Posted April 27, 2009 by Sacha Peter - Link
Category: Analysis, BC Liberals Comments (9)

The NDP are making full use of the resignation of John van Dongen’s position as Solicitor General and Minister of Public Safety today; they will have all of Monday to make as much as they can about this before it will die Tuesday and beyond. If the NDP try pushing it for longer, they will not stand to politically profit as much.

The reaction from the third parties, however, have been less than coherent. In particular, there was a special interest group against street racing that chided van Dongen for his behaviour, especially when they quoted van Dongen as saying (paraphrasing from memory) “he would do everything to stop speeders on our streets”.

The fact is that van Dongen wasn’t caught street racing; he was caught speeding.

Discussion on Speeding

It is a fact that a great deal of automobile injuries are caused by fast-moving vehicles. However, there is a huge difference between going 141km/h on the stretch of Highway 1 from Langley to Hope, and going down Knight Street at 91km/h; or down Front Street in New Westminster at 71km/h; the three are equivalently “dangerous driving” under the law (Section 148 of the Motor Vehicle Act), but one is inherently more safe than the others.

A perfect law would define “dangerous driving” as such, and let the police target such drivers. Unfortunately, the measurement of “dangerous” is not easy to nail down in court, and because of this ambiguity, politicians decided to target speed as a proxy for dangerous driving. Speed is measurable, and such measurement can be easily submitted as evidence in court, once it is proven that the speed limit was violated.

Ever since the history of driving speeding has always contributed to injuries; however, bad driver decisions (including high speed) are what inevitably cause accidents, not solely speed itself.

One of the first things the BC Liberal government did in 2001 was removing photo radar; this was a political decision, but it also was smart public policy in that it effectively amounted on a tax on unobservant (and usually non-local) drivers where the photo radar van was usually parked, and it was very difficult to manipulate statistics to “prove” that photo radar saved lives (which it did not). The government is to be commended on sticking to its guns with this decision, and not falling into the trap of other jurisdictions of letting photo radar becoming a source of revenue.

Advocates of strict speed measures state that removal of speed limits would cause more fatalities; contrary to this belief, the state of Montana in the past removed all speed limits on highways between 1995 to 1999, and discovered that fatalities did not increase during this time period. It turns out that, not surprisingly, people drive at speeds they feel comfortable with.

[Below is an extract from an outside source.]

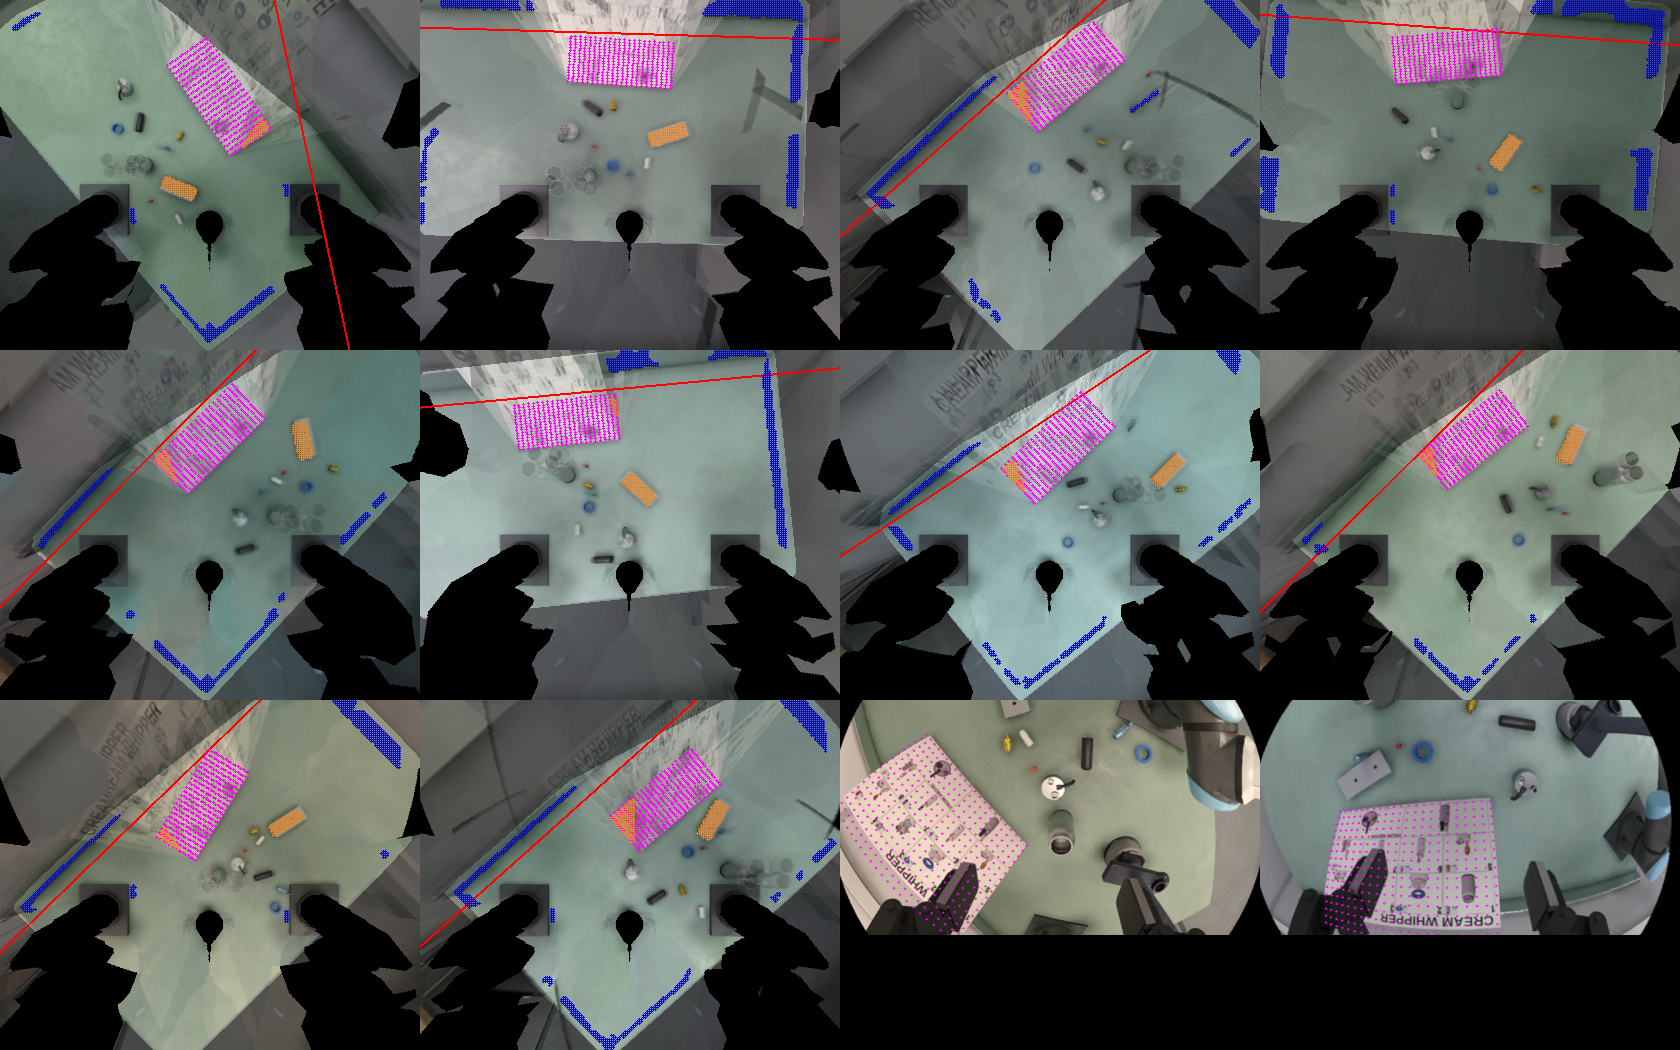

Only when there is an artificial enforcement of speed that you have two tiers of traffic appearing – people that want to drive at the ‘natural speed’ that is safe for the road, and another tier of people that want to drive at the ‘legal’ speed. Having all drivers on the road that drive at 10km/h over the speed limit is much safer than having half the drivers driving at the legal speed limit, and the other half driving 10km/h over.

Speeding also consumes an amount of police resources which could be better allocated to other divisions of traffic safety (e.g. truck maintenance inspections). Speeding also consumes a huge amount of court resources.

Finally, the government’s own report (Ministry of Transportation) from Spring 2003, Review and Analysis of Posted Speed Limits and Speed Limit Setting Practices in British Columbia, concluded that the speed limits in a lot of areas of BC (mainly rural) should be increased. The government took no further action with respect to this report.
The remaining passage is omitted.